Comme l’écrivait une de mes consœurs : « Les dialogues naturels et la simplicité du style de Nelson créent un héros touchant et gauche dont la vulnérabilité adolescente et la morne dérive évoquent sans éclat factice les universels errements de cet âge (Agnès Leglise, Rock&Folk N° 483)
C’est vrai sauf pour la morne dérive mais on va y revenir.
Si j’étais un critique sérieux, j’aurais à nouveau visionné Elephant, Gerry et Last Days et aurait conclu, illuminé par l’évolution de l’œuvre : « Paranoid Park ne serait ni un film de transition, ni un supplément gratuit à la trilogie, mais le dernier moment, l’apothéose d’une tétralogie. Apothéose en mineur quant au sujet, en majeur quant à l’emploi souverain des formes expérimentées dans les trois premiers films (Cyril Neyrat, Cahiers du Cinéma N° 627) comme mon autre honorable confrère.

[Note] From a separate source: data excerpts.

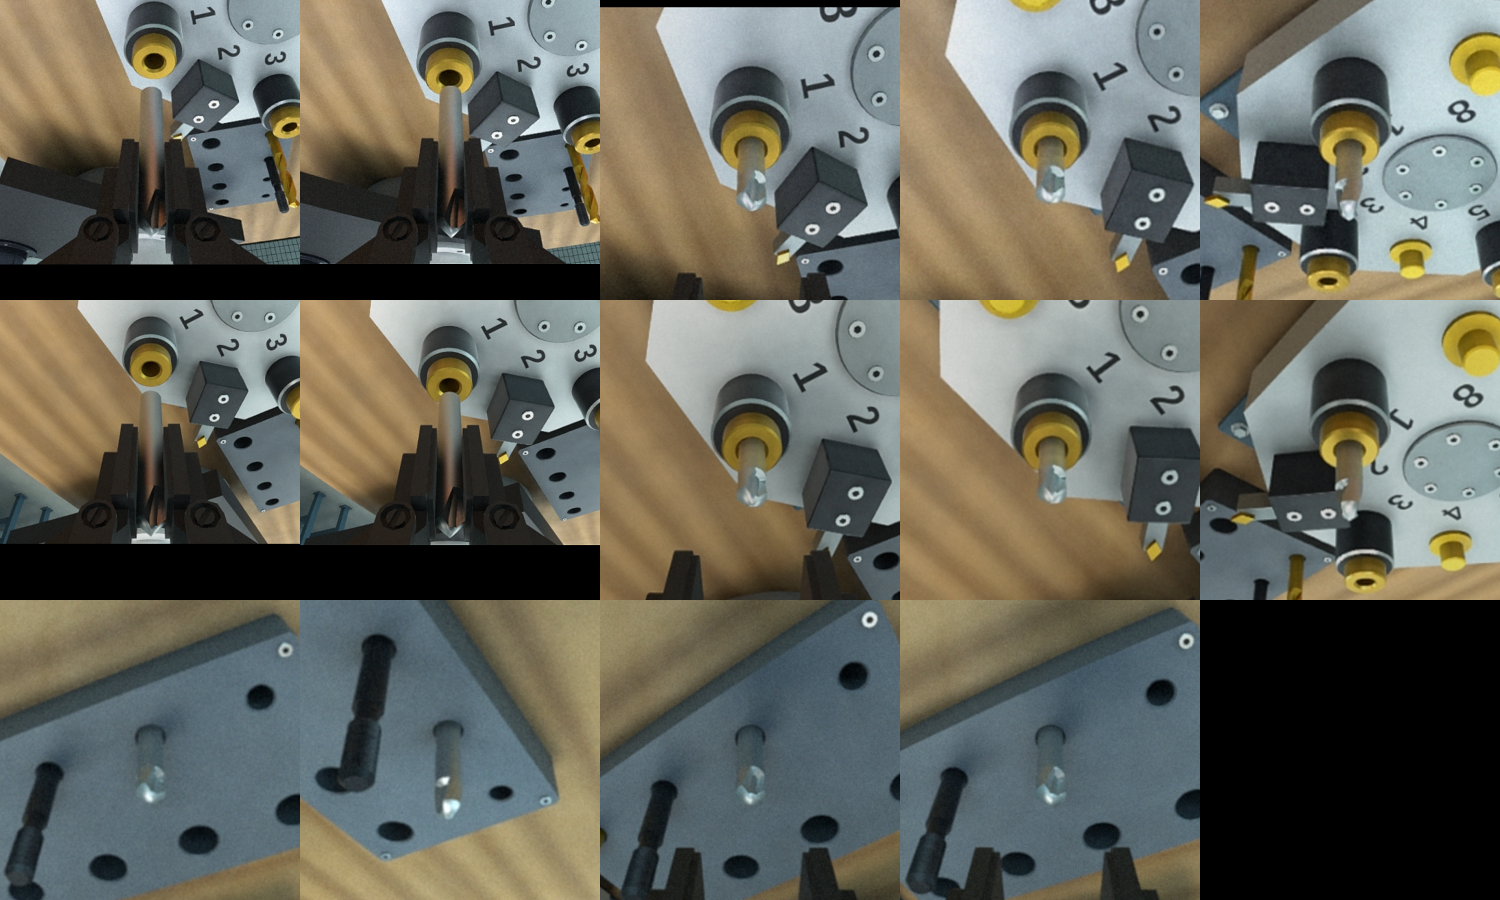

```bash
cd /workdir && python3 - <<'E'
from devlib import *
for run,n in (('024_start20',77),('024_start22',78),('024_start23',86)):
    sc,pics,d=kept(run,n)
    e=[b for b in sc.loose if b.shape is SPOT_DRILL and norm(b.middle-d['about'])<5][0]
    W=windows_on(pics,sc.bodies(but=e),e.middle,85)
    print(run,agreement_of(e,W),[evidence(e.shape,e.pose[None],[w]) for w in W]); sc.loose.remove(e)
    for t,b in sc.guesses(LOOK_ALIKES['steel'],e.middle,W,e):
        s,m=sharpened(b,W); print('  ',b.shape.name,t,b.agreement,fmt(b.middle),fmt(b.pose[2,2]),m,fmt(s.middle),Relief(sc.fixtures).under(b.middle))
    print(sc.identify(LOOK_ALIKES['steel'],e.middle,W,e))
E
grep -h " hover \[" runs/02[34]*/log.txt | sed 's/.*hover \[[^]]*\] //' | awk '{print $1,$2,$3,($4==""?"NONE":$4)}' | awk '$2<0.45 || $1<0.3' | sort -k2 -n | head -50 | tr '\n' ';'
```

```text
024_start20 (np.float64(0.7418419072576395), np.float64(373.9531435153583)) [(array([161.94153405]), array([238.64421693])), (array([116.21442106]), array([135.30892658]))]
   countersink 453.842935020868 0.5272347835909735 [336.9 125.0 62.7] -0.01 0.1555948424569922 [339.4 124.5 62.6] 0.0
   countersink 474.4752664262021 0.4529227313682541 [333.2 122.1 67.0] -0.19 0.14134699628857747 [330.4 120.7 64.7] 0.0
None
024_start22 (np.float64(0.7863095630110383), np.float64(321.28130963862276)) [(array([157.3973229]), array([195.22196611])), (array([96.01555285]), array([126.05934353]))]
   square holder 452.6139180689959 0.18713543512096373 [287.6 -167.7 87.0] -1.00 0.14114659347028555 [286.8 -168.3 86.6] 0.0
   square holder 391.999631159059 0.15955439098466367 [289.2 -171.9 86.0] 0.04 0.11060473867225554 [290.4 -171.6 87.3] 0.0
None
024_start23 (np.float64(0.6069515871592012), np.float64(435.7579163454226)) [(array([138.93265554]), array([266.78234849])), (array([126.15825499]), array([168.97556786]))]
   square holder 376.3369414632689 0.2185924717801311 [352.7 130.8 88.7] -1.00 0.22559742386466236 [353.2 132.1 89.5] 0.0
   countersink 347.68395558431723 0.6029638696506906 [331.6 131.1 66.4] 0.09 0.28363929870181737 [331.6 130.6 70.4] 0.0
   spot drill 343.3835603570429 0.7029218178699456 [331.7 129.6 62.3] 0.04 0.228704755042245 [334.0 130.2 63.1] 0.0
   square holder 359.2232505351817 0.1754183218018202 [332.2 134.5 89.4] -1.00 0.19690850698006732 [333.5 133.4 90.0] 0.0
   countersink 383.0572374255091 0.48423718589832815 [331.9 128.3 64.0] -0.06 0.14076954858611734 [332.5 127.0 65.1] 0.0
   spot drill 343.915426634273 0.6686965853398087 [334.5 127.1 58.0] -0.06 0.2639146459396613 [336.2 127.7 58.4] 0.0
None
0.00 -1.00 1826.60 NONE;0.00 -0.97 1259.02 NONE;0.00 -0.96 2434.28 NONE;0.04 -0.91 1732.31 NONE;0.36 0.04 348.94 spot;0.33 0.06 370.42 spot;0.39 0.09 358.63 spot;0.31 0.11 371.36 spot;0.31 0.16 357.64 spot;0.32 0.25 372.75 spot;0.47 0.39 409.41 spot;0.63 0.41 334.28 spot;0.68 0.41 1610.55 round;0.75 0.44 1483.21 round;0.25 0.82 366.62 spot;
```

Mais comme je rédige mes critiques en dilettante même pas payé à coups de pied au cul (ça serait une forme de reconnaissance), je vais me contenter de vous dire ce que j’ai pensé de « Paranoid Park » vu à froid et si vous êtes sages, je vous dirais peut être si c’est bien.
Devenir un homme.
Tout simplement.
Voilà pour moi de quoi parle essentiellement le film de Gus Van Sant et pourquoi je réfute le terme de « morne dérive ». L’histoire d’Alex est plutôt l’histoire d’un envol. D’un envol vers le monde des adultes, celui du mouvement.
Car au début, Alex est un enfant, enfin un adolescent qui regarde le monde s’agiter autour de lui au ralenti. Que ce soit les évolutions des skaters de Paranoid Park, les questions de l’inspecteur chargé d’enquêter sur un crime, le visage des filles au centre commercial ou la colère de sa copine, Alex regarde d’un air perplexe et détaché le monde en tant que spectateur. Mon adolescence est suffisamment proche pour que je me rappelle (ou croie me rappeler) qu’à cette époque tout semblait se dérouler plus lentement, avec une exubérante et paisible lenteur. Peut être tout simplement parce que je n’étais pas impliqué dans les événements. Je n’étais moi aussi qu’un spectateur, détaché d’une existence où les décisions étaient prises à ma place.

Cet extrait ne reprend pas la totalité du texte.